Partimos de la bahía Posesión, llamada así porque fue precisamente aquí
donde, en 1775, desembarcó James Cook dando el nombre de Georgias al archipiélago,
en honor del rey Jorge III. Poco a poco vamos dejando atrás la costa,
hoy convertida en un auténtico santuario de vida natural, un paraíso de
aves, pingüinos, petreles, albatros, y el lugar donde se calcula que el
50% de la población mundial de elefantes marinos tiene su territorio de
reproducción. También se pueden avistar renos, que introdujeron los
marineros noruegos, lobos marinos, focas de todo tipo y ballenas.
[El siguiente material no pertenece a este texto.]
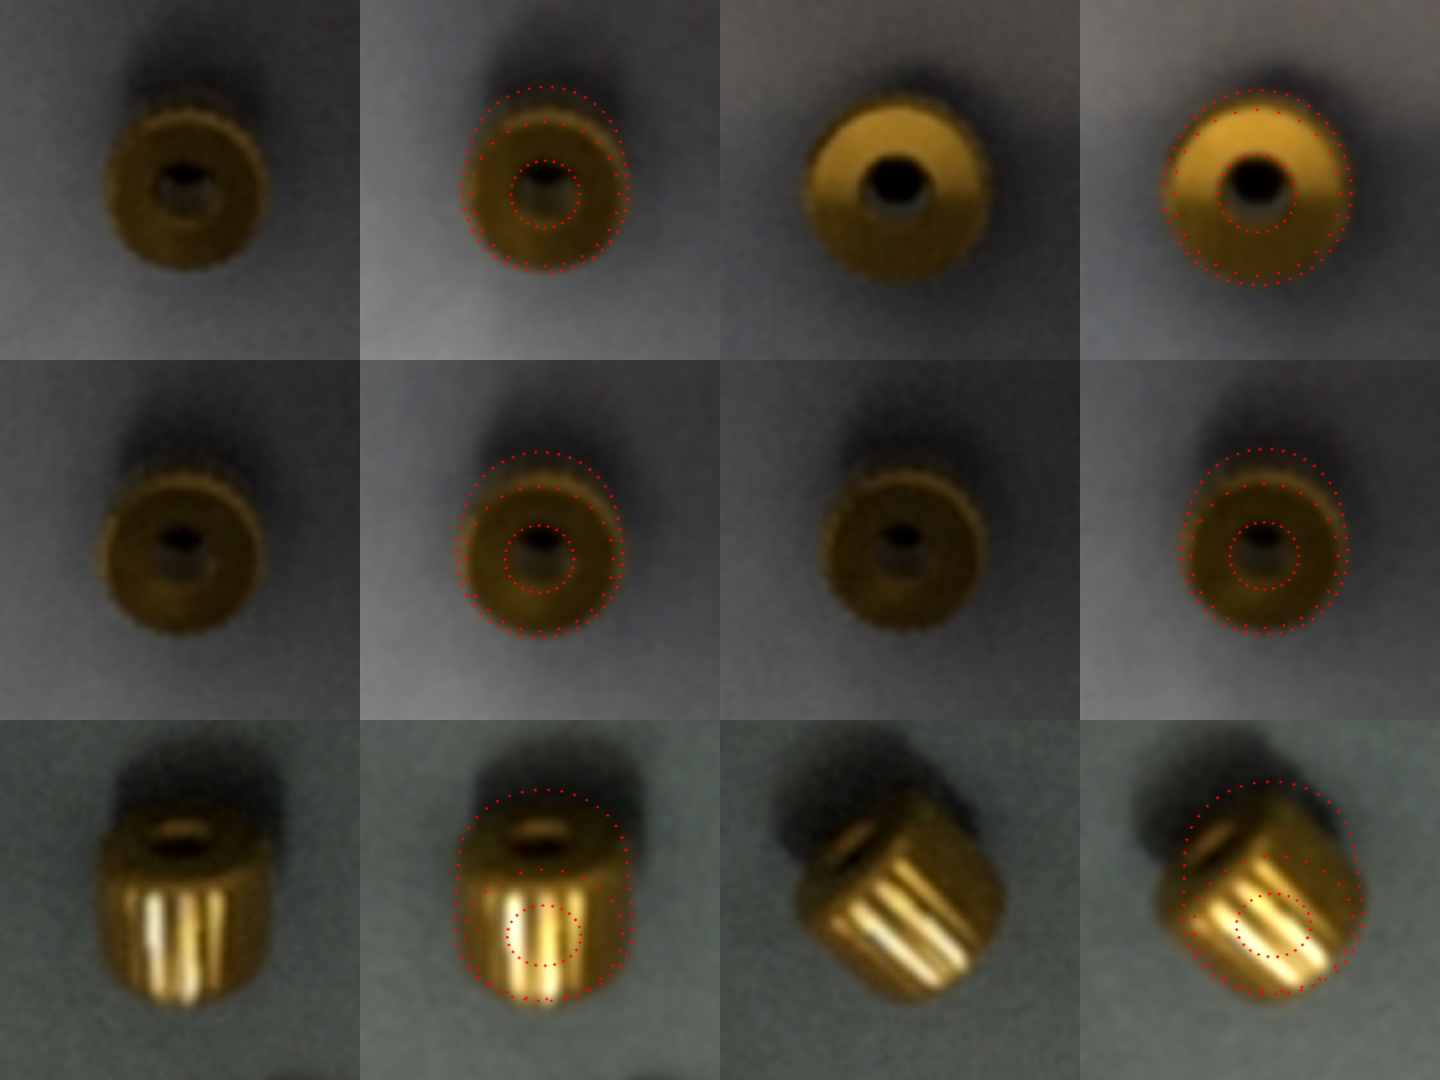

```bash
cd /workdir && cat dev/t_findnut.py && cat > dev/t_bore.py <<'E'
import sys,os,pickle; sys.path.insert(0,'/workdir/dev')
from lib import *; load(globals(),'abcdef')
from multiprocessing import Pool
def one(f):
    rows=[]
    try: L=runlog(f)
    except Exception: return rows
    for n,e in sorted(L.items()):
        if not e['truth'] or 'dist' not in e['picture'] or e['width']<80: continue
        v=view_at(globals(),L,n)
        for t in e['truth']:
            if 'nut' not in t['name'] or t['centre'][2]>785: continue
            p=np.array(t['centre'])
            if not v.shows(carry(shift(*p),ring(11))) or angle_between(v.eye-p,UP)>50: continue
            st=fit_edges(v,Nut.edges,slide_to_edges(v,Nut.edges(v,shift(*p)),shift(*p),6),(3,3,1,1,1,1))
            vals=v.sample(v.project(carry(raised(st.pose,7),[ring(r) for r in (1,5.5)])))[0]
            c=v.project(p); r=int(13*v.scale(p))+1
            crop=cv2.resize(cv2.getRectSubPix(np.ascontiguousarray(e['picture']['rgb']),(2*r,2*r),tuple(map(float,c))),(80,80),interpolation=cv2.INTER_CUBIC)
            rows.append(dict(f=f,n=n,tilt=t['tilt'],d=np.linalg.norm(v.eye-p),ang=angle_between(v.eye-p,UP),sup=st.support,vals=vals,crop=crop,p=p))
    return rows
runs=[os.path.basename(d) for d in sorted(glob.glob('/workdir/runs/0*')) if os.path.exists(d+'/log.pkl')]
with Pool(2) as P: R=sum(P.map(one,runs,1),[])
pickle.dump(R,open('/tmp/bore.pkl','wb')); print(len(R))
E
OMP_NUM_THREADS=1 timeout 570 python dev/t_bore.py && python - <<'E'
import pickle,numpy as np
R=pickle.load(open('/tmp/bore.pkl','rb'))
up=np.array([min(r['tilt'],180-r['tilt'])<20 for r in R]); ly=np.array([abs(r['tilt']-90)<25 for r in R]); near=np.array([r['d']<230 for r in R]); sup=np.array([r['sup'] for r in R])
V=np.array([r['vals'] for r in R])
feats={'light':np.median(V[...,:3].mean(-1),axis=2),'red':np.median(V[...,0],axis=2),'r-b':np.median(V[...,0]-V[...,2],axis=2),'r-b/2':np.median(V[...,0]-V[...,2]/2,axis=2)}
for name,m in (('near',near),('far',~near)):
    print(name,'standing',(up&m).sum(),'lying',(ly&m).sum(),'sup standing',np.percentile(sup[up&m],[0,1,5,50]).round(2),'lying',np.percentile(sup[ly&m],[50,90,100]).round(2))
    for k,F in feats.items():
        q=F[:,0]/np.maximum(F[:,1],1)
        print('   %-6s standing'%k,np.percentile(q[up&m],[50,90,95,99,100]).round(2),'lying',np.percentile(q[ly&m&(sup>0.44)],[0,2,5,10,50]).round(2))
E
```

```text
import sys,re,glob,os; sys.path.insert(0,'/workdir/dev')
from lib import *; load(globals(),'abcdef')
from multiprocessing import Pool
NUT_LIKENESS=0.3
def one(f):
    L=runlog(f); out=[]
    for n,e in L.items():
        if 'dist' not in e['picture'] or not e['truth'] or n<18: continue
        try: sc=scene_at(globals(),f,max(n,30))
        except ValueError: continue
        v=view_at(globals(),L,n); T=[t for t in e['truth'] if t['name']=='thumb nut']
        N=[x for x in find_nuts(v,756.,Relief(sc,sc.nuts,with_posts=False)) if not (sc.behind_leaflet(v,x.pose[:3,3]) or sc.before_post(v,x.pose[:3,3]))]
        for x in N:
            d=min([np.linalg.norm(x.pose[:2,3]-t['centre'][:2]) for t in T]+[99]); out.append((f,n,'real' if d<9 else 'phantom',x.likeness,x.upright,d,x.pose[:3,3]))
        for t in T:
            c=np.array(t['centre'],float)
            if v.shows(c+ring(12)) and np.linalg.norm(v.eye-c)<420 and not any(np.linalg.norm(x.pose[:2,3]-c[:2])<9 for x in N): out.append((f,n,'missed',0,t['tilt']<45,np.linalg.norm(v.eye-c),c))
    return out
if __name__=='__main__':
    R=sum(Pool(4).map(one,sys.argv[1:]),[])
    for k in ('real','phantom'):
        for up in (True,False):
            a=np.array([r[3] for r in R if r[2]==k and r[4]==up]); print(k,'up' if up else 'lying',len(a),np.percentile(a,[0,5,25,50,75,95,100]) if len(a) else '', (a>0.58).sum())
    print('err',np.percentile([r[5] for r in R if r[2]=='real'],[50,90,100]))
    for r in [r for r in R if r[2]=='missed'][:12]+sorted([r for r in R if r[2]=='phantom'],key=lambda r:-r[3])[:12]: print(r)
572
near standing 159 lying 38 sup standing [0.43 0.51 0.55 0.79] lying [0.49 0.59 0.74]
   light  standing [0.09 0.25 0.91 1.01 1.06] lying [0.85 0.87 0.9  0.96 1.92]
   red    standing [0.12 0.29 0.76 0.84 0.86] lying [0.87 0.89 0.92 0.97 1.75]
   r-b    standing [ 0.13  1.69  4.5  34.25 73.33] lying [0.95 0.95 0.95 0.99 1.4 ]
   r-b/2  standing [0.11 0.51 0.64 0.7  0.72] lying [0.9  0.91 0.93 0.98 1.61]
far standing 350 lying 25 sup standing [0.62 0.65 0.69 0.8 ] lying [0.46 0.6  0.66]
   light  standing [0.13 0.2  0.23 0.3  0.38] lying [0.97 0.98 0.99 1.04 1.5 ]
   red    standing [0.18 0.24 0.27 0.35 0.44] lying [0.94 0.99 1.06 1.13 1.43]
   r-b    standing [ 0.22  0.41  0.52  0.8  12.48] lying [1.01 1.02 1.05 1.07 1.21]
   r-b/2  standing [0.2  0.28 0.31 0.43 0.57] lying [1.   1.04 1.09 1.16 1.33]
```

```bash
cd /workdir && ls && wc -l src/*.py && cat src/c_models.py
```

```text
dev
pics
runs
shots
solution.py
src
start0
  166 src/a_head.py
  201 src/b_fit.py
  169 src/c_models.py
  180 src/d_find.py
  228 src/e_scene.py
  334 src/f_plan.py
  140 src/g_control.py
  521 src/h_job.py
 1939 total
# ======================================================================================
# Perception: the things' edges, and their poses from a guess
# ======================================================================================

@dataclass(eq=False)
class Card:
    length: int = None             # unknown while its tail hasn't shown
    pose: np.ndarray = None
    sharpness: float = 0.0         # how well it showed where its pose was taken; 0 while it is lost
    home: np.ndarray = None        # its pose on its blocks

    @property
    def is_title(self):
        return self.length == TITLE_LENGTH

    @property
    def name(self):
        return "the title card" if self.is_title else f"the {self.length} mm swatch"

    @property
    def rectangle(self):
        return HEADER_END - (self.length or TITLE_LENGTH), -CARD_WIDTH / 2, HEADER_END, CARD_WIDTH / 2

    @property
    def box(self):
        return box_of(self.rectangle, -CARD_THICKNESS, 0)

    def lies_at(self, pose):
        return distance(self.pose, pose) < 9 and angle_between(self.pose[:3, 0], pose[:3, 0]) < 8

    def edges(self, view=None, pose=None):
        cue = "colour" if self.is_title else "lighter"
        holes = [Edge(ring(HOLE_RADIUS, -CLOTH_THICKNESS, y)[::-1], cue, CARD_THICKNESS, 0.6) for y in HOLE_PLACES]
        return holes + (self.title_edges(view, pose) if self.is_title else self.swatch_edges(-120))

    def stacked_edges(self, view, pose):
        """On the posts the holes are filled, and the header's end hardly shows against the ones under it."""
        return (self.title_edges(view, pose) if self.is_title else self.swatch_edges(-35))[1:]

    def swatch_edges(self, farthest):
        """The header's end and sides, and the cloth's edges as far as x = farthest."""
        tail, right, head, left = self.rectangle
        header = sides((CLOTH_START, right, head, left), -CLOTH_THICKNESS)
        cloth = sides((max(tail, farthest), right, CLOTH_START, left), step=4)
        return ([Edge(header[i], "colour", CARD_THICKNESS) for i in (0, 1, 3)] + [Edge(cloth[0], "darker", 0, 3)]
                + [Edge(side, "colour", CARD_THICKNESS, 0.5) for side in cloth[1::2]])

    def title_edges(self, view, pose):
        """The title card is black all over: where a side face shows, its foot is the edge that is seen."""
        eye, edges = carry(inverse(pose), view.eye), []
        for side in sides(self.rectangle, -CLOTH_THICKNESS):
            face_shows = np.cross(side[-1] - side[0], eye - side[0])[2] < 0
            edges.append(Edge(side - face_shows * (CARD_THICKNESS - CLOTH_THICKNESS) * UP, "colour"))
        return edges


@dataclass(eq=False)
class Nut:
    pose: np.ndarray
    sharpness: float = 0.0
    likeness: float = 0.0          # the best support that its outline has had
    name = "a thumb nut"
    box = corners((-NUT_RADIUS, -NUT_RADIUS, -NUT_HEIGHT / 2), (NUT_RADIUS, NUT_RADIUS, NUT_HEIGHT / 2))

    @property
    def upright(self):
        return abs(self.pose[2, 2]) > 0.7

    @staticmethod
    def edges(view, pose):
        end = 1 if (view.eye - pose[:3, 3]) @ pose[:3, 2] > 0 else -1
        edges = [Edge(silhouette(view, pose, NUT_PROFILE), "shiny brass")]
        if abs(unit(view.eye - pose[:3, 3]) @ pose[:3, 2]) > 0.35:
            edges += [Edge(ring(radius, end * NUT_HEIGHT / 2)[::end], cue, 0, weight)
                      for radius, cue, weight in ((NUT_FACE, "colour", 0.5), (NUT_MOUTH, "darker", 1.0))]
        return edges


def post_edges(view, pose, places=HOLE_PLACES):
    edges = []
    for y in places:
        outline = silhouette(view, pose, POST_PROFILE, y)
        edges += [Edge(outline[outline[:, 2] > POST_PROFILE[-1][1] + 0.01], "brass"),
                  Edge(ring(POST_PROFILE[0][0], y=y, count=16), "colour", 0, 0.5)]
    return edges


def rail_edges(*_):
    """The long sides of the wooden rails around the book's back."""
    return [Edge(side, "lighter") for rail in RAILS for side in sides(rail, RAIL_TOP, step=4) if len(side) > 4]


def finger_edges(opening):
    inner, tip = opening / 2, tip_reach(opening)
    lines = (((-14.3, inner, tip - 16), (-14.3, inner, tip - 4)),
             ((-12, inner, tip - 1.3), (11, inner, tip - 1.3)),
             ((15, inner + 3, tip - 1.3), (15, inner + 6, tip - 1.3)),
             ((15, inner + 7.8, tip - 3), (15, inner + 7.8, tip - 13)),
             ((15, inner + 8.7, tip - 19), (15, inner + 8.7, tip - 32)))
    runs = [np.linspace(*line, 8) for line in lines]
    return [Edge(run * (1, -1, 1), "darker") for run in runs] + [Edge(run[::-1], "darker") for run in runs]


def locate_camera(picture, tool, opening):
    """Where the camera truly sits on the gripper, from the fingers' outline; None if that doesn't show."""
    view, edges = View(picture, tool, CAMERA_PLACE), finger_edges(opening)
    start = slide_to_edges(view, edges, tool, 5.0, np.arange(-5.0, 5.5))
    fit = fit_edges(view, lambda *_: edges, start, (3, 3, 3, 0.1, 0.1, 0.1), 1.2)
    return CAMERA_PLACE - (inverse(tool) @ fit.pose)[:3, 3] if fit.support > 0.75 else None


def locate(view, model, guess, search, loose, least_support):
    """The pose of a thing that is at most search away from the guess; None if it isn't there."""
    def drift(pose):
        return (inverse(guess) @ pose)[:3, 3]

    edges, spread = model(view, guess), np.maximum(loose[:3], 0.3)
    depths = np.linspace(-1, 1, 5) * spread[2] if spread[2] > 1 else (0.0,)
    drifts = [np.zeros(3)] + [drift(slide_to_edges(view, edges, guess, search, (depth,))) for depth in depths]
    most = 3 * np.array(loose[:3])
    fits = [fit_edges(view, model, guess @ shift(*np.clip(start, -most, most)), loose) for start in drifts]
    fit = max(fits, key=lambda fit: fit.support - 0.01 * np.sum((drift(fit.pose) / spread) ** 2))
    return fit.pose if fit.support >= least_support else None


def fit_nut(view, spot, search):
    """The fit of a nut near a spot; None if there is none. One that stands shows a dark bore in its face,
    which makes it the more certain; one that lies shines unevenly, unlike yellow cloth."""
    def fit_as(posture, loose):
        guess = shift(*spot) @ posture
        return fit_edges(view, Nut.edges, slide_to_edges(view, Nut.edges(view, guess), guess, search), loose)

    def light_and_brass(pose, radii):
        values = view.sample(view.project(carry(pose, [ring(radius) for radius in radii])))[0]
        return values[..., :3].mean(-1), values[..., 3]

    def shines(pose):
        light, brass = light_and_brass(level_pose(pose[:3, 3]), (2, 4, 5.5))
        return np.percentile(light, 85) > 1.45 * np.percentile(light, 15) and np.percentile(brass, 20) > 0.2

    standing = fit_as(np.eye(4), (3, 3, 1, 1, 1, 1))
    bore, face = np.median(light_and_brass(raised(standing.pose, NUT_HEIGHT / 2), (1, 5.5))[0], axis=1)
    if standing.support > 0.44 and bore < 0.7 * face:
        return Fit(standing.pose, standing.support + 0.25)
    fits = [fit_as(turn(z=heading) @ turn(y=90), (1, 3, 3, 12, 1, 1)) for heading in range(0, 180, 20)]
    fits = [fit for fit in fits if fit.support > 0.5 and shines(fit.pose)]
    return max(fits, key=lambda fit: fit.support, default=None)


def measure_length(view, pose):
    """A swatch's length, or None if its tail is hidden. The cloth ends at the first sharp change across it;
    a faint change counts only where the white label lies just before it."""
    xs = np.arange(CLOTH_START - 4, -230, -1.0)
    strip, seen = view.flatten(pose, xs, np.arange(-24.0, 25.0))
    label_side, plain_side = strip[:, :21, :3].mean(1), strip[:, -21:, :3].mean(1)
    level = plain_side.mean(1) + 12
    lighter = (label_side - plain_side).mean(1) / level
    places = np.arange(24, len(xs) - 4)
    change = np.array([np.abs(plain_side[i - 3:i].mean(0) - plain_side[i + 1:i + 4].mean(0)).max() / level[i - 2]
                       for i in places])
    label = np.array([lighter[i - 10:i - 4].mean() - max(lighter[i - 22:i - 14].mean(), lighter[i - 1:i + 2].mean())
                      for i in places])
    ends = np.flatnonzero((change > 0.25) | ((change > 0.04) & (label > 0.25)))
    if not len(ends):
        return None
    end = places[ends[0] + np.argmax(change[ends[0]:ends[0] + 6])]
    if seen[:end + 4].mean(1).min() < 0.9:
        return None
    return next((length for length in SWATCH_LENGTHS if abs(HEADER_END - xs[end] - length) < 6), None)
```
Nuestra marcha, siguiendo las huellas de Shackleton y sus dos
compañeros, se va a desarrollar sobre glaciares, anfiteatros helados,
collados y bahías repletas de vida animal. Una aventura que merece
situarse entre las más bellas travesías del mundo. Por el ambiente
desolado y salvaje que se respira en esta isla perdida en medio del
Atlántico Sur; por el compromiso que exige el acometerla, ya que un
rescate desde el exterior es imposible; por la experiencia en marcha
sobre glaciares y en navegación que se precisa, y porque, en definitiva,
en pocos lugares como en este un montañero se siente transportado al
centro de la historia polar, a una de las aventuras más heroicas y
ejemplares que se han desarrollado en las regiones polares. Cada vez que
la ventisca nos golpeaba y la niebla nos hacía sentirnos perdidos; cada
vez que afrontábamos una dura pendiente de nieve o nos lanzábamos
ladera abajo tratando de dominar los trineos, dudando sobre quién
arrastraba a quién, pensábamos en aquellos hombres disminuidos por casi
dos años de penalidades sin cuento, sin apenas medios, enfrentándose a
estos mismos obstáculos. Era tal su estado de debilidad que sufrieron
alucinaciones, todos ellos “sintieron” la presencia de una cuarta
persona que les estaba acompañando. Shackleton lo explicaría
gráficamente: “Durante esa larga y extenuante marcha de treinta y seis
horas por las montañas sin nombre y los glaciares de San Pedro, a menudo
me pareció que éramos no tres, sino cuatro”. Sus dos compañeros
confesaron haber tenido la misma impresión.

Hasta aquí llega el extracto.